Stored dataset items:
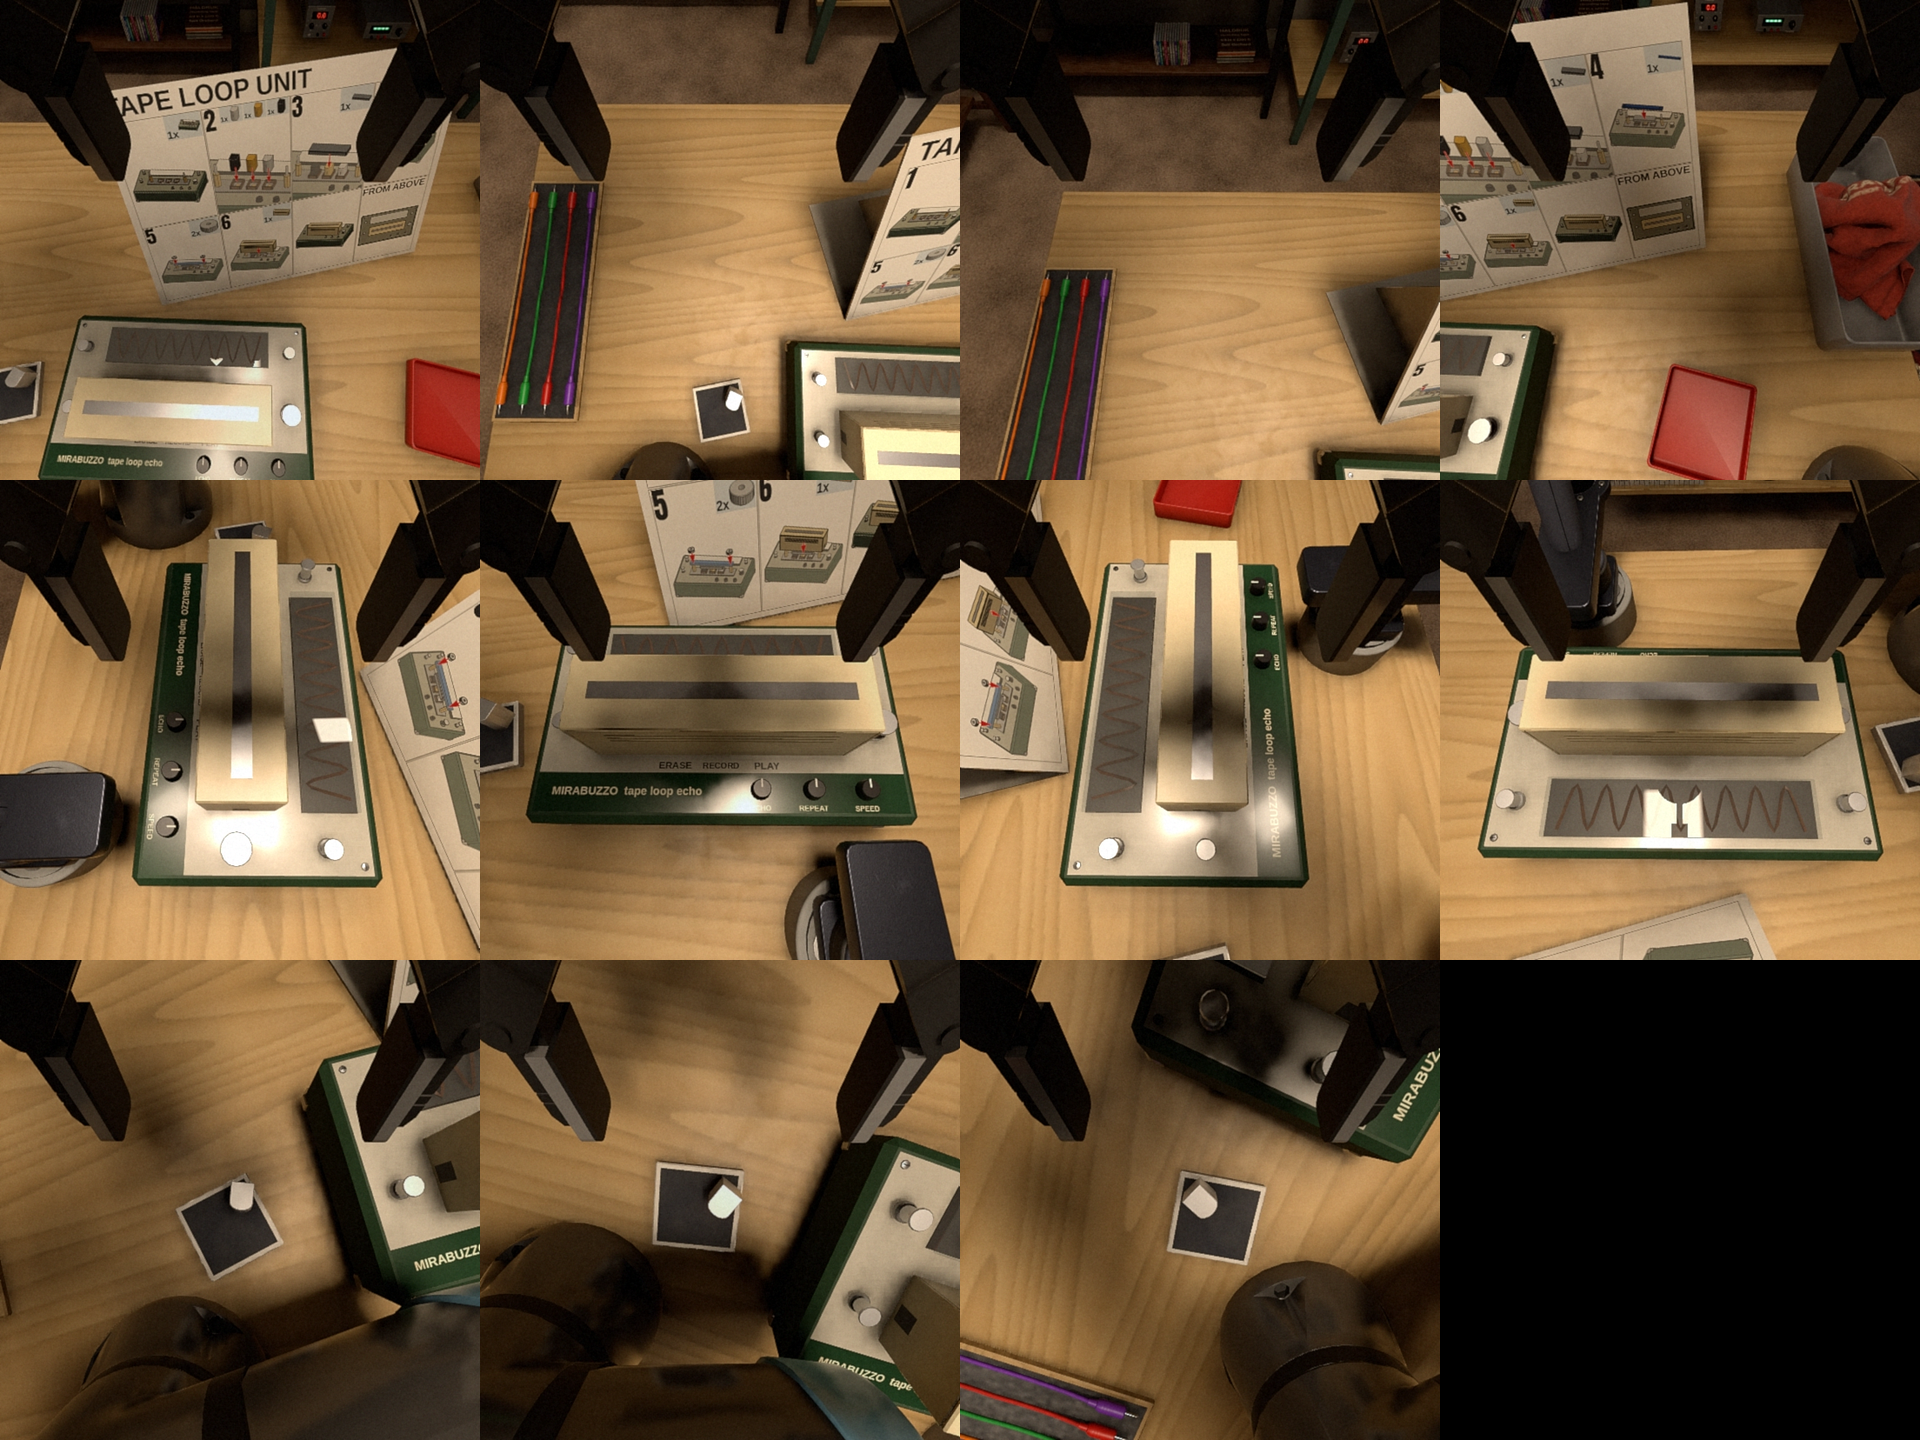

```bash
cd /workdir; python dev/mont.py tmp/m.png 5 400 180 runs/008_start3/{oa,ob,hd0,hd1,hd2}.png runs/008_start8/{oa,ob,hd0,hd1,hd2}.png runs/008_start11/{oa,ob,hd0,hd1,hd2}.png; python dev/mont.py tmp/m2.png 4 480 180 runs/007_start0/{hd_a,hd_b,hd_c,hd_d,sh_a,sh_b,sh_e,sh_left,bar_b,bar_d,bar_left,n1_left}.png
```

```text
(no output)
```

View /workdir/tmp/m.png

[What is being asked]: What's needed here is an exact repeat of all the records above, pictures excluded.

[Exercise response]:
```bash
cd /workdir; python dev/mont.py tmp/m.png 5 400 180 runs/008_start3/{oa,ob,hd0,hd1,hd2}.png runs/008_start8/{oa,ob,hd0,hd1,hd2}.png runs/008_start11/{oa,ob,hd0,hd1,hd2}.png; python dev/mont.py tmp/m2.png 4 480 180 runs/007_start0/{hd_a,hd_b,hd_c,hd_d,sh_a,sh_b,sh_e,sh_left,bar_b,bar_d,bar_left,n1_left}.png
```

```text
(no output)
```

View /workdir/tmp/m.png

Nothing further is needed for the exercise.